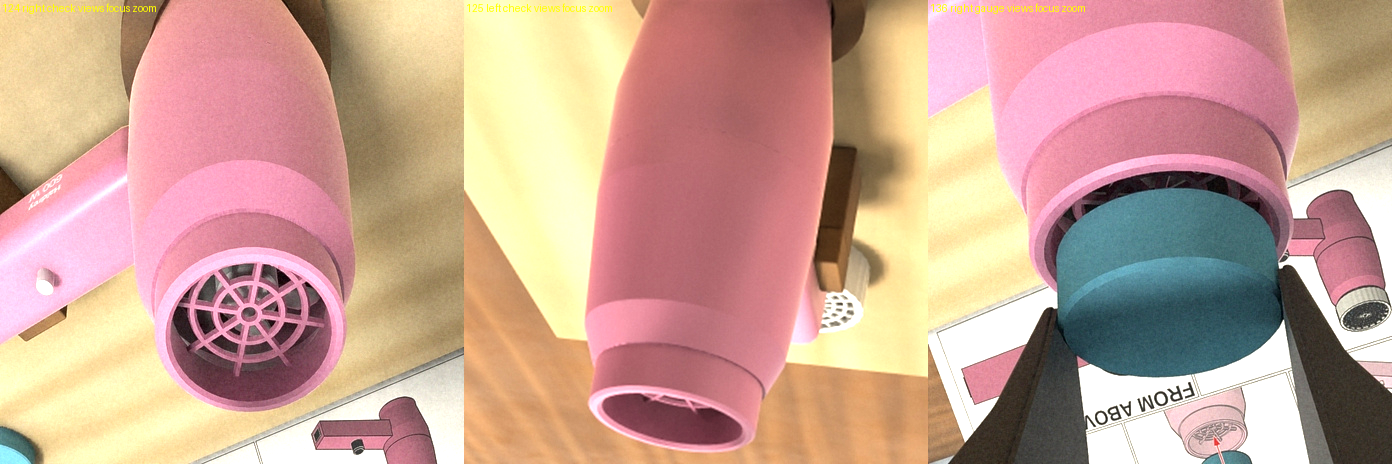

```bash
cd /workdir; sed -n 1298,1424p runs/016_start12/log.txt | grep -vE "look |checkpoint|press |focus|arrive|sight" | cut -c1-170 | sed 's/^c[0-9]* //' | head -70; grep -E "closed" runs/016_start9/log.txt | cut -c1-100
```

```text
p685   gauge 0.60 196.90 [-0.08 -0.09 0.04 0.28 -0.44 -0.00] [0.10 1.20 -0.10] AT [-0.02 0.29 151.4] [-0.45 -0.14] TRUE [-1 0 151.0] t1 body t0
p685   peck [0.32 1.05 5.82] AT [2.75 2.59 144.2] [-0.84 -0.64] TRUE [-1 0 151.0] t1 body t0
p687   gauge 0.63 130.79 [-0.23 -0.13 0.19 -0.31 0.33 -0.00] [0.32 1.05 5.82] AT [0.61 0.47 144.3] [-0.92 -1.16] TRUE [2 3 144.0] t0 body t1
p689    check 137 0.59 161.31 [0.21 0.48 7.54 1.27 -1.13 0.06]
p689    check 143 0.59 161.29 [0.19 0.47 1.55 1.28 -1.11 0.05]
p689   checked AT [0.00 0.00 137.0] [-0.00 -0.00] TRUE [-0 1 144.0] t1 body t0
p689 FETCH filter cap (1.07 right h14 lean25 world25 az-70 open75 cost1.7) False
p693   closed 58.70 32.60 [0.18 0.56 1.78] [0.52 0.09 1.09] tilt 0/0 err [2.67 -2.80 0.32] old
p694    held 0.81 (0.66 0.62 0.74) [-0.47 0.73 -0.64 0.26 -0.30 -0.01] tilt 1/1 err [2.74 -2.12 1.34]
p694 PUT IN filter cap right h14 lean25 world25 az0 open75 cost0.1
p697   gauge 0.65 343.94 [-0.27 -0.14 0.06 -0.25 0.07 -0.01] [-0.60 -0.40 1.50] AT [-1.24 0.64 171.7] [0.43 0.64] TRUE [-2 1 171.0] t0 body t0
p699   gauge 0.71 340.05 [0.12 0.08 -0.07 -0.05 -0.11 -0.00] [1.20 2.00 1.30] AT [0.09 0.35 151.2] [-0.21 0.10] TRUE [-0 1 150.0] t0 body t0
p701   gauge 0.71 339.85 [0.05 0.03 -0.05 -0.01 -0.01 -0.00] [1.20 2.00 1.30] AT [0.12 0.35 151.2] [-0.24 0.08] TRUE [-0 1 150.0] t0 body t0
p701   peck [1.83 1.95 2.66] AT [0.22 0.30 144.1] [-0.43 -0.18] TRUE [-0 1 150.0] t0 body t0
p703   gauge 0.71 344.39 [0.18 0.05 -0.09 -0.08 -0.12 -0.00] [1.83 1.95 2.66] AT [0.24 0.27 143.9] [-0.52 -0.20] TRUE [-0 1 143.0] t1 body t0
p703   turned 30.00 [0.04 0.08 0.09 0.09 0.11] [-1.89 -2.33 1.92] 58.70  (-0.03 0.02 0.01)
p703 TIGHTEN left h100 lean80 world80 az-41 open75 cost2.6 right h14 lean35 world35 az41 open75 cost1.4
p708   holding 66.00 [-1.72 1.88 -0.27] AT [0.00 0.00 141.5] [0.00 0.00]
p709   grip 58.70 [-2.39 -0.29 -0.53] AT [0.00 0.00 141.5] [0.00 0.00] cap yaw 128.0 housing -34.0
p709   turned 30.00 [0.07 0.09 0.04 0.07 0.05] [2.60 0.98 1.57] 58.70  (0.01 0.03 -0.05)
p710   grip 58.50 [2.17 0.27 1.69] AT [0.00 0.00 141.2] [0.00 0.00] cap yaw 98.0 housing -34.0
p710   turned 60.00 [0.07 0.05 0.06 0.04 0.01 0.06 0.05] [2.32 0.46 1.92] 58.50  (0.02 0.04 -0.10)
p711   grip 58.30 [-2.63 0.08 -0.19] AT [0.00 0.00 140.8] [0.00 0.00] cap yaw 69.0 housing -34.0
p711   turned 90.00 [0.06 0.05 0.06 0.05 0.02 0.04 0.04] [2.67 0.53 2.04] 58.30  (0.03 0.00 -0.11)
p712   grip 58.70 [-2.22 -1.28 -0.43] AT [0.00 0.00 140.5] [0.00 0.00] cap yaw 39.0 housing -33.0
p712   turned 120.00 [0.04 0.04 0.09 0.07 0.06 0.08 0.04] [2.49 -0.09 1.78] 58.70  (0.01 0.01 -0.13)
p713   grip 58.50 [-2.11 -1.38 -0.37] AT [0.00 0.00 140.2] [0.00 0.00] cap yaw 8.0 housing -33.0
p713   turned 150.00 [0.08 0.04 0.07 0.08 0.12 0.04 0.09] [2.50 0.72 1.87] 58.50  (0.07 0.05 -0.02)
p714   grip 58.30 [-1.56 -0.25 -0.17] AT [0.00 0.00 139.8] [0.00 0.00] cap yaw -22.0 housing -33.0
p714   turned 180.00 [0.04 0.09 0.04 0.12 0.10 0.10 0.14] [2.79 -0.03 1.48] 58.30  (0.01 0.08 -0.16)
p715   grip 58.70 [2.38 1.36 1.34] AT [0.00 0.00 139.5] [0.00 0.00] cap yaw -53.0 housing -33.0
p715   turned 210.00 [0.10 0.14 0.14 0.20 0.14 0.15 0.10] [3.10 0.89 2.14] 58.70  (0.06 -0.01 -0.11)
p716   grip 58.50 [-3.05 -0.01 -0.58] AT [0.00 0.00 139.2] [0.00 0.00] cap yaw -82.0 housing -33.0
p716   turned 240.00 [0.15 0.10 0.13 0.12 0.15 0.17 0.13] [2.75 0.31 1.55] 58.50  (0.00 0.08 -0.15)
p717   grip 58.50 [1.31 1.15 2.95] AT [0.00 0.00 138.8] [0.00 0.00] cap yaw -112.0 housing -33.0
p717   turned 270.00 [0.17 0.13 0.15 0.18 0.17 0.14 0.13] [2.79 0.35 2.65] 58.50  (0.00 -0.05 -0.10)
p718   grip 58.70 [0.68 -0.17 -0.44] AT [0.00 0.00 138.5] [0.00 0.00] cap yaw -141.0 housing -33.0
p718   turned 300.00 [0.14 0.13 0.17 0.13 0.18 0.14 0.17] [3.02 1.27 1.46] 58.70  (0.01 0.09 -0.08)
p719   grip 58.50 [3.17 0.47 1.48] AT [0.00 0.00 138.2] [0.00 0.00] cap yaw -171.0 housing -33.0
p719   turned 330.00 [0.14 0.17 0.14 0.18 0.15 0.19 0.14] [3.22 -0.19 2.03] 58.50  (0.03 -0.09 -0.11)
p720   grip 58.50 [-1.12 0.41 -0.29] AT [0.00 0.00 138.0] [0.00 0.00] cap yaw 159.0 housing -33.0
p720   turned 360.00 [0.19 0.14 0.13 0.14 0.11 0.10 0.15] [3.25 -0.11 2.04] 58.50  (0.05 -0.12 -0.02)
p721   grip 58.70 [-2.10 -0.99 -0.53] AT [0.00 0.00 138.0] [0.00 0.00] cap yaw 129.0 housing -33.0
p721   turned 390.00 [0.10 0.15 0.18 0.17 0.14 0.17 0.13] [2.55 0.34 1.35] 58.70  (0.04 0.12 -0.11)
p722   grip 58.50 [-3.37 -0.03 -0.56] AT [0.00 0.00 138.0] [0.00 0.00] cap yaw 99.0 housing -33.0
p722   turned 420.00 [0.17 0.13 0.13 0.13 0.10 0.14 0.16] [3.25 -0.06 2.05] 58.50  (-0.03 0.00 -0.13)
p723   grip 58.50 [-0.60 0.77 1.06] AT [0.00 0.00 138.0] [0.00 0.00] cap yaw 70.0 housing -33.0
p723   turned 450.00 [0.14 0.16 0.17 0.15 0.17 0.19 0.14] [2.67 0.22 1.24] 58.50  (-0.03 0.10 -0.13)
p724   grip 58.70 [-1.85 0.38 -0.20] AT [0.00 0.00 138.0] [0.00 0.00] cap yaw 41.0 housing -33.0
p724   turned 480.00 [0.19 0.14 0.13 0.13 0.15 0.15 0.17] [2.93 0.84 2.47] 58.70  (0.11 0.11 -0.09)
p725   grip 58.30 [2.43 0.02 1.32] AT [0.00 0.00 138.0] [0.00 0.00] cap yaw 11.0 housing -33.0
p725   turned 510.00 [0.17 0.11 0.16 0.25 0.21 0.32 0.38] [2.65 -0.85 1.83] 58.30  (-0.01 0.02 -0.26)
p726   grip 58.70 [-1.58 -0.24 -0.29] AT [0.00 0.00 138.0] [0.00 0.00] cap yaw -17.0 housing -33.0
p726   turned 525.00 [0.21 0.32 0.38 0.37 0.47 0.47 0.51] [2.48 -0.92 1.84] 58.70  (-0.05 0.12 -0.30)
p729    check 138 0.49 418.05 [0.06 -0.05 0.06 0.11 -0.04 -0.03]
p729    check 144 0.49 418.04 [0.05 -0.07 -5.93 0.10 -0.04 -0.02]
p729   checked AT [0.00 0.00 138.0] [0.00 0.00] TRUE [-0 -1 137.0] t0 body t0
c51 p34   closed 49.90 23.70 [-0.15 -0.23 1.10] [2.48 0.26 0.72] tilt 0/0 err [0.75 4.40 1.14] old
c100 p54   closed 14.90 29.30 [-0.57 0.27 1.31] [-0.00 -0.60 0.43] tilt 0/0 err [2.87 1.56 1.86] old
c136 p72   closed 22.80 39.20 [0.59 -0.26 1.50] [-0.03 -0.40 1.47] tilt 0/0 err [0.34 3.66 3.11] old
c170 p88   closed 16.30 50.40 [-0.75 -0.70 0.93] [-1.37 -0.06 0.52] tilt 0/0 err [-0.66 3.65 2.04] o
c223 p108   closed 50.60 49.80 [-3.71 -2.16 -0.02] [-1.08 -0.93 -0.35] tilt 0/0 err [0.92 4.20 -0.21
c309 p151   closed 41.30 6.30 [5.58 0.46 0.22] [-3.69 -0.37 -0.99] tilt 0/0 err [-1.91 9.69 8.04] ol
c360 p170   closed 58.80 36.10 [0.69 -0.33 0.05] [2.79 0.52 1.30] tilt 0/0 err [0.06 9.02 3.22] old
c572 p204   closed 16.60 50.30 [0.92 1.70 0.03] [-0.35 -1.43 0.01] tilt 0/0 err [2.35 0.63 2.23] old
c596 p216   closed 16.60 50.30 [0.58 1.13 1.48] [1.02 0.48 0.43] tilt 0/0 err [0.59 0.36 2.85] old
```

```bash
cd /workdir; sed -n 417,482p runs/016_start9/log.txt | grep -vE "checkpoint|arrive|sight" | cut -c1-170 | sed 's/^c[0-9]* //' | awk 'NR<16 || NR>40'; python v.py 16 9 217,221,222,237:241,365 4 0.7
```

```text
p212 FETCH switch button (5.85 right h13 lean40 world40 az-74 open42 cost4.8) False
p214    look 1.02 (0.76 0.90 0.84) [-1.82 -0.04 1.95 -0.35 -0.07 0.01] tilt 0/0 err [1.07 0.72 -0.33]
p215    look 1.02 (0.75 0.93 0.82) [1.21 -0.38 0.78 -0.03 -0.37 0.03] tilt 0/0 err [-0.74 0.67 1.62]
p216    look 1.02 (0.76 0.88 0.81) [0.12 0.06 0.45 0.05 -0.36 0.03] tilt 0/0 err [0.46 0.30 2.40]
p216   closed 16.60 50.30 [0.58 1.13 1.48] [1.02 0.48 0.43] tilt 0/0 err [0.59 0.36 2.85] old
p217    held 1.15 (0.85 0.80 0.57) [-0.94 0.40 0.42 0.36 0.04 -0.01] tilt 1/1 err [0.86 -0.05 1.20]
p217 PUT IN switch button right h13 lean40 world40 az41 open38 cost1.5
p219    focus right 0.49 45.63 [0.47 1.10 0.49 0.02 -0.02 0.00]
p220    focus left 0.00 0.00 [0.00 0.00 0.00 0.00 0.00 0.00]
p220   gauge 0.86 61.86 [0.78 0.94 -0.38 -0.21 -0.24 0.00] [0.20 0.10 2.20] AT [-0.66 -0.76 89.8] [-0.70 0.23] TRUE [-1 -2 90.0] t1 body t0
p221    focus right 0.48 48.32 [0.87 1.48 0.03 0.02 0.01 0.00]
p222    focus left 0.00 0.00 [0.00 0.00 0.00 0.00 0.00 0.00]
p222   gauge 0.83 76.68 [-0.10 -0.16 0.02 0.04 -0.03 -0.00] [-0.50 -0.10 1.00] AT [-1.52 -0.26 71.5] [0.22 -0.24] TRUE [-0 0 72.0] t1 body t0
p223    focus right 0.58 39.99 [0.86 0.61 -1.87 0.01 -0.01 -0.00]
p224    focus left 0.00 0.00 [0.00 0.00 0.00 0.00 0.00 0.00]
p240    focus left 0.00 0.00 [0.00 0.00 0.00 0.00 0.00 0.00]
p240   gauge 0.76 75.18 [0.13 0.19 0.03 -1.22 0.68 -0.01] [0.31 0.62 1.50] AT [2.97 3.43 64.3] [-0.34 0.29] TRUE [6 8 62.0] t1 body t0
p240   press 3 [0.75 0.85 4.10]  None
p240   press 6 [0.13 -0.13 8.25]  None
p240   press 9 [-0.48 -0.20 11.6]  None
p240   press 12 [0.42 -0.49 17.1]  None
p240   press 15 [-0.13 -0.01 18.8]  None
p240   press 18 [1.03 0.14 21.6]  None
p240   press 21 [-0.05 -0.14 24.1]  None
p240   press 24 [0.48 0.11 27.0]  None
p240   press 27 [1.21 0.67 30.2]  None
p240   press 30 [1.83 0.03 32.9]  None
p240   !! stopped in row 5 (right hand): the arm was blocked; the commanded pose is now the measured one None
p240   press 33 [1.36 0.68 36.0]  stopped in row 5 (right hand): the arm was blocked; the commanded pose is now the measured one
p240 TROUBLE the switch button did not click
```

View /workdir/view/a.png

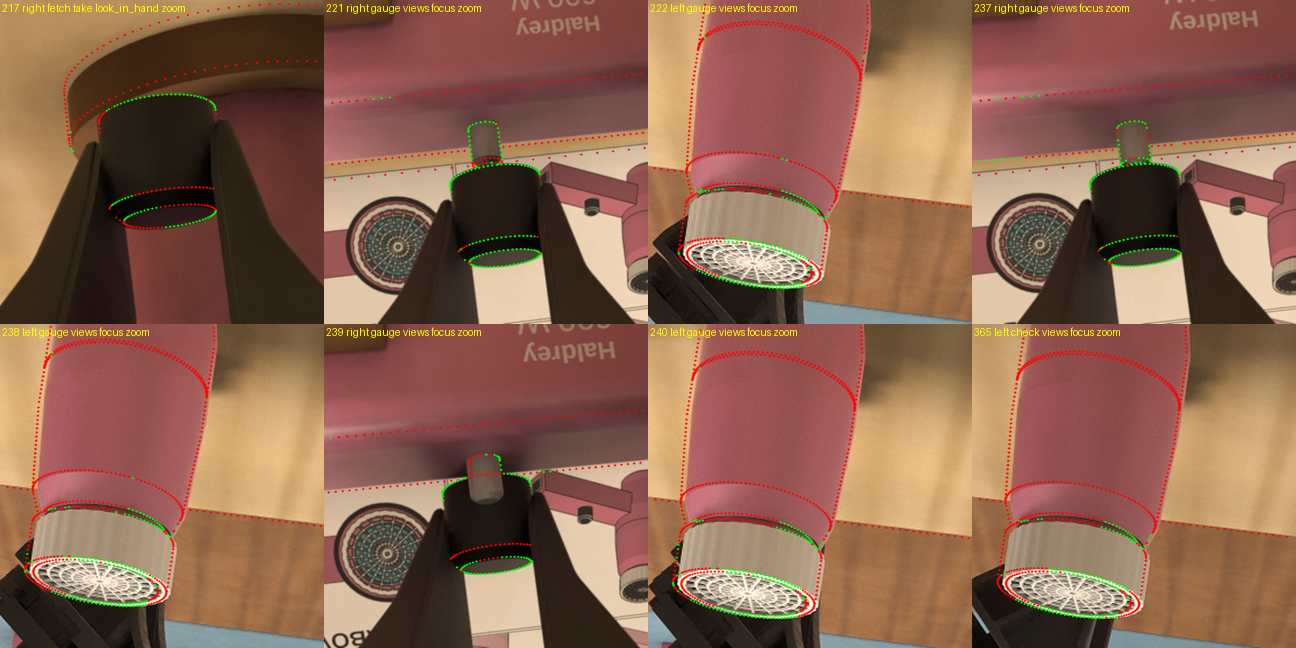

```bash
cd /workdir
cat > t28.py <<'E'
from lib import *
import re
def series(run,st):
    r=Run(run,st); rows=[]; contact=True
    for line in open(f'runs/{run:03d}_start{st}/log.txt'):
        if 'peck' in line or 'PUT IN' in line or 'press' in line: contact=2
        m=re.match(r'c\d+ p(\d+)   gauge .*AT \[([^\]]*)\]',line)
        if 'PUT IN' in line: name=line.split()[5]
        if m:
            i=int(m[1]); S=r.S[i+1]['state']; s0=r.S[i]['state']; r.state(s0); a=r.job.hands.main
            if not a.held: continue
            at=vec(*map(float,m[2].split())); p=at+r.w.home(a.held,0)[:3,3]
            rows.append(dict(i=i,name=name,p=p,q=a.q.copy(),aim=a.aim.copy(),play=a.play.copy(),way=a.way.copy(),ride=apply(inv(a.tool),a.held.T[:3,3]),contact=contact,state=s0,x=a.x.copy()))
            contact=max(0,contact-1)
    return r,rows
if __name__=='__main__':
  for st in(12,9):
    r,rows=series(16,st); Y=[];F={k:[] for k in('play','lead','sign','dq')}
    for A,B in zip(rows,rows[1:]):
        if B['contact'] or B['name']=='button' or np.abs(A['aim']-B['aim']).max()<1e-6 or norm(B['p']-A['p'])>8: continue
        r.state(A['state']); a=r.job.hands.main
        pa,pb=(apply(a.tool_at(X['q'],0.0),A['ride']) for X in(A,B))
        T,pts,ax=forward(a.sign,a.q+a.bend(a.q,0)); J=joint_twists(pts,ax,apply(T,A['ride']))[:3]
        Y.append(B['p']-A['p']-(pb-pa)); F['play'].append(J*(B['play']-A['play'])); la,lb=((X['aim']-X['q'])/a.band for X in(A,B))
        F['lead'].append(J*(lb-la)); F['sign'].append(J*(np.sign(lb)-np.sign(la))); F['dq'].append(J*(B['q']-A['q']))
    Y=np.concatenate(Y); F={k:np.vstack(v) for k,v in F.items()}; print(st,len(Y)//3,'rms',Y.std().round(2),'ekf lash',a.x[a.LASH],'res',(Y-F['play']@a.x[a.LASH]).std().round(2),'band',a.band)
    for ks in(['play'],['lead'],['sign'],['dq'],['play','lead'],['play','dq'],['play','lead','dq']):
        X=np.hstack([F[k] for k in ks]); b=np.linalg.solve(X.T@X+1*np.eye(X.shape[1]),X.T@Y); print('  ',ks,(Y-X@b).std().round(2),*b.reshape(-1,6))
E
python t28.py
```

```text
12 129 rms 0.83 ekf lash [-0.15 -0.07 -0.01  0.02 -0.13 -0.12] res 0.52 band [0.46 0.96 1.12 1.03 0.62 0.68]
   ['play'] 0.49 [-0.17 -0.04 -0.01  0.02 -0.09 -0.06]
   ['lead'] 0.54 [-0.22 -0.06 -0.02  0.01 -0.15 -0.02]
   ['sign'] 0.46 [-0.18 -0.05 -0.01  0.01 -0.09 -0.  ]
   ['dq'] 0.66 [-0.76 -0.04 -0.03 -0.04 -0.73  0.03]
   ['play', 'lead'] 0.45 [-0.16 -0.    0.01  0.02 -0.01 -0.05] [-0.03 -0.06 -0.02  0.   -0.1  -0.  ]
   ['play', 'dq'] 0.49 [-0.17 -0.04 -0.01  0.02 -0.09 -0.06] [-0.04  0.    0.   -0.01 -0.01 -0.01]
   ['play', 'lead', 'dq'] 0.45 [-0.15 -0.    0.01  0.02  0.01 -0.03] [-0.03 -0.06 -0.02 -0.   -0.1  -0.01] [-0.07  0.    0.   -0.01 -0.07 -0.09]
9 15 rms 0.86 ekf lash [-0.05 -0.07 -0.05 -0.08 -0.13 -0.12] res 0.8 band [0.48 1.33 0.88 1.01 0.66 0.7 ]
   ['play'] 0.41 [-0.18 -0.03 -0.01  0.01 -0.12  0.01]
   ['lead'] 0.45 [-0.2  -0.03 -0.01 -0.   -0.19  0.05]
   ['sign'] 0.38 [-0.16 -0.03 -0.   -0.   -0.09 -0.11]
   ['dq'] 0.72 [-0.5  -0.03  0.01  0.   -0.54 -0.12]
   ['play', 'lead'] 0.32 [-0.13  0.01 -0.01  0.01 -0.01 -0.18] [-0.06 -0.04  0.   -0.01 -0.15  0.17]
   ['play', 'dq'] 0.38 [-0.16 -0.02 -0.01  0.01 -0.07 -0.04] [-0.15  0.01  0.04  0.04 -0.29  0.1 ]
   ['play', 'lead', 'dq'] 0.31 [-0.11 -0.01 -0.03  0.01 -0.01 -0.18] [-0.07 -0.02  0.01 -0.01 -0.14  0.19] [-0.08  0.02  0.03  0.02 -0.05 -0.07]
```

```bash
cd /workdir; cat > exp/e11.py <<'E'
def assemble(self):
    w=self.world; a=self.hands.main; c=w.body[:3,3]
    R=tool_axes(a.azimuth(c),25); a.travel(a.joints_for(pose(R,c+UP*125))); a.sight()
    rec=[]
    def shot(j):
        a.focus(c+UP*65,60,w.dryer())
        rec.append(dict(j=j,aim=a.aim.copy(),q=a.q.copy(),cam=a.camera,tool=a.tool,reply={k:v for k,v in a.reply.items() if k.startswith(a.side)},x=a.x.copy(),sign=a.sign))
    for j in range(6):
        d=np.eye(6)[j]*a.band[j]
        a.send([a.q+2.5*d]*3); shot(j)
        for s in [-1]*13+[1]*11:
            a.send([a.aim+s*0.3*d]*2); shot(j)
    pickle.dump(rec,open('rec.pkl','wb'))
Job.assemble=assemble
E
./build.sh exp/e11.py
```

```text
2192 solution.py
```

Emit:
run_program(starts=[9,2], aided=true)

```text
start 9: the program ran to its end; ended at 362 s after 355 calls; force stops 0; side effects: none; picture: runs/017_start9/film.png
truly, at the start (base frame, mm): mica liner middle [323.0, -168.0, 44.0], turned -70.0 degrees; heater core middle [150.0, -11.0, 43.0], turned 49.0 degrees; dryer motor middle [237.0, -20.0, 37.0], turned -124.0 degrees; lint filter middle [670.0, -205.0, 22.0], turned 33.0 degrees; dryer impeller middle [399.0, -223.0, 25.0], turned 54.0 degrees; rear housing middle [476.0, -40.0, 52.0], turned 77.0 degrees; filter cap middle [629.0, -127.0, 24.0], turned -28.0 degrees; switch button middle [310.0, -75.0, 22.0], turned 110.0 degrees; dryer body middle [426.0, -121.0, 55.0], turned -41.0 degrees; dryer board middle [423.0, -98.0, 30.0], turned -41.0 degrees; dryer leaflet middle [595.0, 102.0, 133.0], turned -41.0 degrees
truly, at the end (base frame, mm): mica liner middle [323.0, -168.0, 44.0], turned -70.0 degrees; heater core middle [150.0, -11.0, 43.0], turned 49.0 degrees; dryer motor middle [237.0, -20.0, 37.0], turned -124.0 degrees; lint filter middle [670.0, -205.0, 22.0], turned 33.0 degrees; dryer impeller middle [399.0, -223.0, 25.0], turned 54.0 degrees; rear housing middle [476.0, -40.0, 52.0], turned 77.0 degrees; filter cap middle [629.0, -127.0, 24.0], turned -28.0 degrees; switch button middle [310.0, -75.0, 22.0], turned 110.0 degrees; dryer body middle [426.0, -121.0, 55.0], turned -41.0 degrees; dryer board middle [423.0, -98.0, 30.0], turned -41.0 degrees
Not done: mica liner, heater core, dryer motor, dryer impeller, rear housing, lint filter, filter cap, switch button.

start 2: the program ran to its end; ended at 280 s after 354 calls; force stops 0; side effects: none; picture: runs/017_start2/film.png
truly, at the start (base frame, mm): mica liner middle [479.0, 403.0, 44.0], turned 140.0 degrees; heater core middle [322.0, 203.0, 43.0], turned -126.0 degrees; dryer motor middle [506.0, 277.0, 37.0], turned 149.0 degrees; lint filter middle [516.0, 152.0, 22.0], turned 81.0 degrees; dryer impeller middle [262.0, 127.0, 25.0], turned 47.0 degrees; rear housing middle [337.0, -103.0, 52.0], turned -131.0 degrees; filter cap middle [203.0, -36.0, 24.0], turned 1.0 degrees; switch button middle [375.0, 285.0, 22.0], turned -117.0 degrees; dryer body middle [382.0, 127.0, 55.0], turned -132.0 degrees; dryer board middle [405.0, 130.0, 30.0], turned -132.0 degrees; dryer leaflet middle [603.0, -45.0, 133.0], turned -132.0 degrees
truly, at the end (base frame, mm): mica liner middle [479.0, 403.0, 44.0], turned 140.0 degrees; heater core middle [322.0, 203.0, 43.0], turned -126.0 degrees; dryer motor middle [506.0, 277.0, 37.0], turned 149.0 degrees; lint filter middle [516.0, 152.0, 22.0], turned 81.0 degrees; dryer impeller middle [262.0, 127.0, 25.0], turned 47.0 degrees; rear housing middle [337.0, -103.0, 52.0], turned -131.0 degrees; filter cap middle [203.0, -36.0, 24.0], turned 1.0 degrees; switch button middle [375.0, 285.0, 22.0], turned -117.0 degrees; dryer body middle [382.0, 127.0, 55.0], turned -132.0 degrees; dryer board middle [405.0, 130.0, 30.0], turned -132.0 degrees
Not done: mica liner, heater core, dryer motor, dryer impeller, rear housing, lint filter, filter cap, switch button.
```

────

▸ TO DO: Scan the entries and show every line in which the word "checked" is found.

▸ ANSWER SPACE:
p689   checked AT [0.00 0.00 137.0] [-0.00 -0.00] TRUE [-0 1 144.0] t1 body t0
p729   checked AT [0.00 0.00 138.0] [0.00 0.00] TRUE [-0 -1 137.0] t0 body t0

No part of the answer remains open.